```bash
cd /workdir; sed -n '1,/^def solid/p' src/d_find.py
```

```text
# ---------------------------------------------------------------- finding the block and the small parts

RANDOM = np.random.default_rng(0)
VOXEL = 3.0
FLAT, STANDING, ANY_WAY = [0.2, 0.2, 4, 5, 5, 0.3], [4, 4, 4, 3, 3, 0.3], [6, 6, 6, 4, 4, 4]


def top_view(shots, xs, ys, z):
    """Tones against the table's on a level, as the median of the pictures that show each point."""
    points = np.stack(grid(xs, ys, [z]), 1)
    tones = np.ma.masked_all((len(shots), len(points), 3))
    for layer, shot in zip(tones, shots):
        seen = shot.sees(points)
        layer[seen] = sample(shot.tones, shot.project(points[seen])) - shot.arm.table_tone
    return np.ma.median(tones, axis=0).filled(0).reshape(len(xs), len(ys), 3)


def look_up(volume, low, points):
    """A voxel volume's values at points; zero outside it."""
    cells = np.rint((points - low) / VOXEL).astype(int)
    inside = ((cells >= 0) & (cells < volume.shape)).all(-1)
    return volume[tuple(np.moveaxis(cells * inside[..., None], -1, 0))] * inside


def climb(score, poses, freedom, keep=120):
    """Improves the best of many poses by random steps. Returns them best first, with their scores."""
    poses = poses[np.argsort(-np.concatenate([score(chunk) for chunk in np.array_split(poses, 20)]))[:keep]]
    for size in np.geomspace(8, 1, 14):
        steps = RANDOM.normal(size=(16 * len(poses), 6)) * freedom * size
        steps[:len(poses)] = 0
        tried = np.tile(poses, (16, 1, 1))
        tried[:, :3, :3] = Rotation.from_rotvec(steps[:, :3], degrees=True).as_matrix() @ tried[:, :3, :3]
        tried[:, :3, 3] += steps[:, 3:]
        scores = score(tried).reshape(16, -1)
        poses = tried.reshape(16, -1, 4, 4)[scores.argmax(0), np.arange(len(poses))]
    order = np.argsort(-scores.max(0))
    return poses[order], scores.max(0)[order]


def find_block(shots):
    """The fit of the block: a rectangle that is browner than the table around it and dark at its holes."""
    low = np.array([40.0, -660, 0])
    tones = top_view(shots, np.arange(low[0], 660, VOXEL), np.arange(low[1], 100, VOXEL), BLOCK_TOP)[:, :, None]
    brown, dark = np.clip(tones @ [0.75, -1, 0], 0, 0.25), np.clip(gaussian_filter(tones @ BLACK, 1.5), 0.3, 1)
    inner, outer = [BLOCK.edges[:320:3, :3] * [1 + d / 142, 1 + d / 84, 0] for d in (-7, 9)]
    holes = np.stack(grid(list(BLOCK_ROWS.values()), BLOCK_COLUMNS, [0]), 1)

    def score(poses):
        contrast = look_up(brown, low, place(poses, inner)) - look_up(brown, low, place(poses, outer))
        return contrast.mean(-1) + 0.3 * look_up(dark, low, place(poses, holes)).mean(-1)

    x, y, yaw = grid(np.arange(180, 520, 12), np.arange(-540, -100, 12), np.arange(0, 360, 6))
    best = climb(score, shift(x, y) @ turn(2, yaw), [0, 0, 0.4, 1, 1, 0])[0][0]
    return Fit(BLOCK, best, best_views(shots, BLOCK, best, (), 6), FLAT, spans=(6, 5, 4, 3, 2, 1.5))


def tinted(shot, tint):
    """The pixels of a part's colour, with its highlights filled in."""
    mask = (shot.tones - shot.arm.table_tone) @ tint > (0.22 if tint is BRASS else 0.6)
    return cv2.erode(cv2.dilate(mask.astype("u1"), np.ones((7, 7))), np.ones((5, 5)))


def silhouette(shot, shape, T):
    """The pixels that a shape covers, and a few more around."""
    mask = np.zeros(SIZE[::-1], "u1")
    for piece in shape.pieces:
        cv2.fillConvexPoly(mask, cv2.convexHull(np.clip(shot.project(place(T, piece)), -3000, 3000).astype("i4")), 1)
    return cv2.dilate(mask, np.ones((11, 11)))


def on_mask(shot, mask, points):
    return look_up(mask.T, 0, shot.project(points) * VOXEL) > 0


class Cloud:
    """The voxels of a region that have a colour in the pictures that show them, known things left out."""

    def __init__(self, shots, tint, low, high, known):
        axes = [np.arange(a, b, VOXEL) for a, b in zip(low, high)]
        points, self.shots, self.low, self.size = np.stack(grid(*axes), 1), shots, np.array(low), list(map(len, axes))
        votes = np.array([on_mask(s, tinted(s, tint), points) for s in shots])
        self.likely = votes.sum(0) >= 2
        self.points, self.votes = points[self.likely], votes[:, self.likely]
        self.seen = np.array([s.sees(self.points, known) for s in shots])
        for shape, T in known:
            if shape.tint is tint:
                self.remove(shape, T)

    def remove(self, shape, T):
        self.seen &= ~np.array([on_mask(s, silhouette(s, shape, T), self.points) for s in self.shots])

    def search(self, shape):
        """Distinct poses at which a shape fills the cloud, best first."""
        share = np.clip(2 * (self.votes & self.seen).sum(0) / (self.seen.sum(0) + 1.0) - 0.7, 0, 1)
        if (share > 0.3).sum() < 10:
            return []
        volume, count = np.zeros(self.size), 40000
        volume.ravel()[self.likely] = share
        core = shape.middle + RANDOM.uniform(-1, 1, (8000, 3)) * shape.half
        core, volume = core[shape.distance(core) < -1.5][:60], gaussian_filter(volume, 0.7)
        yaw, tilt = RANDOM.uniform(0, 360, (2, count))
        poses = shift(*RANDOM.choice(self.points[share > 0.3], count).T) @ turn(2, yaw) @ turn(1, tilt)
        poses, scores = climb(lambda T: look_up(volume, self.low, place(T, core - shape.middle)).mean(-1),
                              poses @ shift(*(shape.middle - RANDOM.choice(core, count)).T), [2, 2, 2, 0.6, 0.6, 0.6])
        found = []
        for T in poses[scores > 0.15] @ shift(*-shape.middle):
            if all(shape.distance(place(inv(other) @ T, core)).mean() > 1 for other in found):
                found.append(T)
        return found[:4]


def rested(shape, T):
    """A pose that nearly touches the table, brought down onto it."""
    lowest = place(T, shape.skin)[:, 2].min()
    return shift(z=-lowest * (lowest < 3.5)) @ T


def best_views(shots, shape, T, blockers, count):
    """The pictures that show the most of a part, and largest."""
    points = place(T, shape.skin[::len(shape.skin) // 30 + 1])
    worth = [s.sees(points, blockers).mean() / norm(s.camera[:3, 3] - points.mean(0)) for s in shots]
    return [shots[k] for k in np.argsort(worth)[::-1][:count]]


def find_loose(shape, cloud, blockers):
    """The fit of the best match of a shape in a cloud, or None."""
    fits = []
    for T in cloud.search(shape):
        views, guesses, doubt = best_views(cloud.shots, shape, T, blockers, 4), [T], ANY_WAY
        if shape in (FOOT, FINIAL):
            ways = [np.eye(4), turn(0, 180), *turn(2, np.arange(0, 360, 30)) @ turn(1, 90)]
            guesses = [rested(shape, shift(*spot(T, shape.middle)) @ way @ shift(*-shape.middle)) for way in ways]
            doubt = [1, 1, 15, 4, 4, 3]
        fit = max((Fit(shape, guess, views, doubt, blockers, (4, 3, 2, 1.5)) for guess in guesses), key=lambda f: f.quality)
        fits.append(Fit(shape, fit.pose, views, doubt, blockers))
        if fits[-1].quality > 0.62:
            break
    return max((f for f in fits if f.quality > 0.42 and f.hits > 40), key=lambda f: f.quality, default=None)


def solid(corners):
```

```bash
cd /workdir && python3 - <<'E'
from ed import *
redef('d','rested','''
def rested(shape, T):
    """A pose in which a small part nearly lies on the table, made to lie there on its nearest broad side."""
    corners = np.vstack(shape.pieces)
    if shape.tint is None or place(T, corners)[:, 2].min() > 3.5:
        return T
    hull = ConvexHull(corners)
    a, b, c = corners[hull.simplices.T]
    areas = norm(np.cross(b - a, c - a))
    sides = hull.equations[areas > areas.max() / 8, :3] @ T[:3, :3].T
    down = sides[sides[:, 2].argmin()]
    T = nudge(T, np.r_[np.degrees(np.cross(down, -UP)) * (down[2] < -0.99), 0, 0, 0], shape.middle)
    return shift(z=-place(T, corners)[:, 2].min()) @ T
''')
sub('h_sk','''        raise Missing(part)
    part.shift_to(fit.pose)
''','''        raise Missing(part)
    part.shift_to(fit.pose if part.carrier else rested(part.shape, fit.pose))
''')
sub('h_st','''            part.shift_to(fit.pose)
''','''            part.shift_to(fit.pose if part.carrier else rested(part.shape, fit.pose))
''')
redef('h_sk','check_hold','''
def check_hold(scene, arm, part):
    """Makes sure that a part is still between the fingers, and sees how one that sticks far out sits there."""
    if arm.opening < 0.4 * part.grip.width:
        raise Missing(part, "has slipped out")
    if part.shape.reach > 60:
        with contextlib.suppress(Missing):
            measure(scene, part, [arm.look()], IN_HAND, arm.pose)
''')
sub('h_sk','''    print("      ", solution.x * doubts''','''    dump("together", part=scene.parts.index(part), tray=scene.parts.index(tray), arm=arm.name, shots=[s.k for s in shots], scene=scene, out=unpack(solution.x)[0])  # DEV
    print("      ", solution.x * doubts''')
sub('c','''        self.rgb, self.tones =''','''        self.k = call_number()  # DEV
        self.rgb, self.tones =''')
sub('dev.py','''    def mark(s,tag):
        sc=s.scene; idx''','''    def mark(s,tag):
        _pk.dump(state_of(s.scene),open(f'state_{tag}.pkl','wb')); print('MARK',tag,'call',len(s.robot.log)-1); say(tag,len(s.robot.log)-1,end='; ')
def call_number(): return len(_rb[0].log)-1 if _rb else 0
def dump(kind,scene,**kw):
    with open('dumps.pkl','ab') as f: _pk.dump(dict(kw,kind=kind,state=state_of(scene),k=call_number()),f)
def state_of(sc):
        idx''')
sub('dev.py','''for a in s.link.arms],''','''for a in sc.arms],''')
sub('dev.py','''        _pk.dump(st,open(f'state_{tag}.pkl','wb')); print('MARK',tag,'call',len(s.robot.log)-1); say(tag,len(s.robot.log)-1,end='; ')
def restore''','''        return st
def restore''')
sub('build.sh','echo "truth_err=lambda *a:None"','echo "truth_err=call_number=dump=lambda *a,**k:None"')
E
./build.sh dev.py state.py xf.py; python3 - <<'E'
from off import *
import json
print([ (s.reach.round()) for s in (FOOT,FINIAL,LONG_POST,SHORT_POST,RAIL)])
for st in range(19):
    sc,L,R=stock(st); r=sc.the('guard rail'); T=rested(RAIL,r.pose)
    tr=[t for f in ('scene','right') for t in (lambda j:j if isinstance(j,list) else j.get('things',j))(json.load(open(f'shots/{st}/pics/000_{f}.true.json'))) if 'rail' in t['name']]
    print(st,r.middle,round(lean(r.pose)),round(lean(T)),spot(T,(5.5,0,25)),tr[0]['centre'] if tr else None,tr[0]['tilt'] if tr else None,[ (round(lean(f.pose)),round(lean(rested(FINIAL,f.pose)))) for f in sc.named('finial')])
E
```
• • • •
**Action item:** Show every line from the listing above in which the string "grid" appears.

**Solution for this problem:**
    points = np.stack(grid(xs, ys, [z]), 1)
    holes = np.stack(grid(list(BLOCK_ROWS.values()), BLOCK_COLUMNS, [0]), 1)
    x, y, yaw = grid(np.arange(180, 520, 12), np.arange(-540, -100, 12), np.arange(0, 360, 6))
        points, self.shots, self.low, self.size = np.stack(grid(*axes), 1), shots, np.array(low), list(map(len, axes))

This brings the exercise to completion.